Their young nephew, with nowhere else to go, turned to them for help. But in such a situation they couldn’t do much for him. Running away from Mao’s campaign was already a crime. To live in Beijing, Xi Jinping needed not just a residency permit; he also needed a food rations card. After he had left Beijing, he had lost his rights to both. He was an official peasant now and had to earn his food with his hands and the sweat of his brow, not a ration from the government. If he stayed illegally in Beijing any longer he could be a real burden and risk for his relatives, both financially and politically.

During the time Xi Jinping was in Beijing, it happened to coincide with the 1st of October, China’s National Day when security in the capital was extensive and movement became even more restricted than usual. Decades later Xi Jinping mentioned this episode, how he was arrested in Beijing during that visit and locked up for half a year. He mentioned his aunt and her husband, both veterans of the revolution. They were the ones who brought Xi Jinping’s mother to the revolution. As he said, they persuaded him to go back to the countryside. It was a very unique persuasion of his veteran relatives. They said, when they were joining the revolution they would go to the country, to the people, to the poor; why then were today’s young people afraid of going there?

He should learn to trust the peasants and believe in them. His aunt allegedly told him the Chinese revolution had relied upon these peasants and that without them there would be no modern revolutionary China. Why should he have problems with them? These words must have sounded very strange. How could his relatives talk sound so much like Mao’s instruction, after all his family had been through?

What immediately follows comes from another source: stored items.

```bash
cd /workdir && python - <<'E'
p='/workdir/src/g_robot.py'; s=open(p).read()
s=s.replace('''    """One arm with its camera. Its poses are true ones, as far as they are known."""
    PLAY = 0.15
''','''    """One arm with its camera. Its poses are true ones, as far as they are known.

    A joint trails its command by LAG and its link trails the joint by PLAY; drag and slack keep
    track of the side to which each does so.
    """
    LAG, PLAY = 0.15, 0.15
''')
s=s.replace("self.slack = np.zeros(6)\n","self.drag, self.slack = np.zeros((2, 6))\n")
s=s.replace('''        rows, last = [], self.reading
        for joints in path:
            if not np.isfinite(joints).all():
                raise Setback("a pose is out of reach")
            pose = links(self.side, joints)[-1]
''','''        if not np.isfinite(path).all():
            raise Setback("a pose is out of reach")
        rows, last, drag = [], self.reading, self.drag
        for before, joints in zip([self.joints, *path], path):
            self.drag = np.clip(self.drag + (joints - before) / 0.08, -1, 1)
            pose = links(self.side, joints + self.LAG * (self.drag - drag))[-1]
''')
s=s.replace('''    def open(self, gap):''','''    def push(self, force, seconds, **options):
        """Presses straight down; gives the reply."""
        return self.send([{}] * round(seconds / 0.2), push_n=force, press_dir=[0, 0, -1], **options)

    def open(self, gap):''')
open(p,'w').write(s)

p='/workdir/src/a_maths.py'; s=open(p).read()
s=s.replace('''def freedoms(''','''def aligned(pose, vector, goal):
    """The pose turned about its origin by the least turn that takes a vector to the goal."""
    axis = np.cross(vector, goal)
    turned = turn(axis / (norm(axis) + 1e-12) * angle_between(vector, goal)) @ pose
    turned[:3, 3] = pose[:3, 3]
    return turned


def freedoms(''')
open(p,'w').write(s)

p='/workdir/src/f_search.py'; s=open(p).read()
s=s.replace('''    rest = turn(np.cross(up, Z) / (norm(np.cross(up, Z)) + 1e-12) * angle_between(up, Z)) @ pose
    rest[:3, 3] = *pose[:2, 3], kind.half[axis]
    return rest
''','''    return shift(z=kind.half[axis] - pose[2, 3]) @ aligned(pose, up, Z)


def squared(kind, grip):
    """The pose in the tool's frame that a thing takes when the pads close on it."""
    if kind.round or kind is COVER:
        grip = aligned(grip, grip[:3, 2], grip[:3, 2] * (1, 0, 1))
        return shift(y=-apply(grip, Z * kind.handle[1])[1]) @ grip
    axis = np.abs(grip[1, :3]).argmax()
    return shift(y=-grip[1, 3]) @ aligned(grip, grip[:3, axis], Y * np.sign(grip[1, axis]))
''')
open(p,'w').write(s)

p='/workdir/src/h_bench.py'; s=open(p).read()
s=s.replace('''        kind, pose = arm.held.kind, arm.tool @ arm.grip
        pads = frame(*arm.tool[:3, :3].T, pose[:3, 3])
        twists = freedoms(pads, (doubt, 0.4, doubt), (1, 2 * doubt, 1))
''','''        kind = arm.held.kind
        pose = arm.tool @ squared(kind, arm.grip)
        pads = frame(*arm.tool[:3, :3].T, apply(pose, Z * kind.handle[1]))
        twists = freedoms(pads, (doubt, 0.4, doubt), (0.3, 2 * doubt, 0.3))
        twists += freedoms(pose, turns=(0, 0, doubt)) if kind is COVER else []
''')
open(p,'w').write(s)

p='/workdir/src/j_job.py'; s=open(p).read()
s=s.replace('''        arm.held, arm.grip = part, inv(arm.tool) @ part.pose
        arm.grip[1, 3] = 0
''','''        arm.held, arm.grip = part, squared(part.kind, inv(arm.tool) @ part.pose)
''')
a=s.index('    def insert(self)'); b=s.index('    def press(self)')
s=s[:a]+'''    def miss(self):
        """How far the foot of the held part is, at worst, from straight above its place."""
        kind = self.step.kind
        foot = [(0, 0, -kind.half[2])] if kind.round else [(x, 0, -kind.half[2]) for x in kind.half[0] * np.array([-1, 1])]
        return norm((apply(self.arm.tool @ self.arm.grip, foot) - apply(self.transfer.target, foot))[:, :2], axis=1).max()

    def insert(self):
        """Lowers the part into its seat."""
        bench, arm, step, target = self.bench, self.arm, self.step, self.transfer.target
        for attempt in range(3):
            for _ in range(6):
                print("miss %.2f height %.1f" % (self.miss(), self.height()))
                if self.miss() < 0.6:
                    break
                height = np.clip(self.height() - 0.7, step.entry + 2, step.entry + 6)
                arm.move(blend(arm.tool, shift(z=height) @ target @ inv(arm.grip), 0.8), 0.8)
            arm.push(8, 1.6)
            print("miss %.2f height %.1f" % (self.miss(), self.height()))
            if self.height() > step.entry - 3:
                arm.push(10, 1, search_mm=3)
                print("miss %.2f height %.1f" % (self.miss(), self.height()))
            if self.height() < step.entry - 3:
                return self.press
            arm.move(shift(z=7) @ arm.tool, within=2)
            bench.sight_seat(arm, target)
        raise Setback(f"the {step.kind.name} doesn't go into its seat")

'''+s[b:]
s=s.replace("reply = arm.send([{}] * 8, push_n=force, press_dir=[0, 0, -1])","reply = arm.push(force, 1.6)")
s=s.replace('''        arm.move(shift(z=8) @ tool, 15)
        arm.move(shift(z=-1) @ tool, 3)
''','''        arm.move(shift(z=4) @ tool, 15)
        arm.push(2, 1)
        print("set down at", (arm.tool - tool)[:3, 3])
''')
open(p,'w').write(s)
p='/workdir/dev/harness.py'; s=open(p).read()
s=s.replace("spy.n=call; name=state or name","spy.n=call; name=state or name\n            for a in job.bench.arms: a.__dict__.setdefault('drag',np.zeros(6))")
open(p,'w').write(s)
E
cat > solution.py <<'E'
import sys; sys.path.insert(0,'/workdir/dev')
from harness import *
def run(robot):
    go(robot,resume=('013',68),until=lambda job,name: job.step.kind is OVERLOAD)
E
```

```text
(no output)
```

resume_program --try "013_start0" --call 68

We have to keep reserved about what Xi Jinping has said about that time.

Xi Jinping said he followed their advice and went voluntarily to his previous placement with the peasants at Liangjia River. Who knows the real reason Xi left Beijing again at such a time of personal and political tumult? It might be that he felt he was not welcome in Beijing; after all he was just a very young and vulnerable teenager who was nobody; he had no family, no home, no food rations, no legal status, and no money. Just to survive he had to go back. There was no other choice, really. He had to think of his own survival first.

The late 1960s was not a time to think of the future in China for anyone. First of all people had to survive. Xi Jinping learnt this lesson of harsh reality at a tender age. He might survive if he went back to the village. If he didn’t he would surely ruin himself. He went back.

It’s interesting to know that on the Party’s official website on Xi Jinping, 1969 is marked as the year he started to work, which means at least for common Chinese citizens, their pension will be calculated from that year. In an odd way the sad memory of the time when they were sent to the countryside will stay with them for their entire life as their time spent in rural re-education labor is credited towards the calculation of their pensions.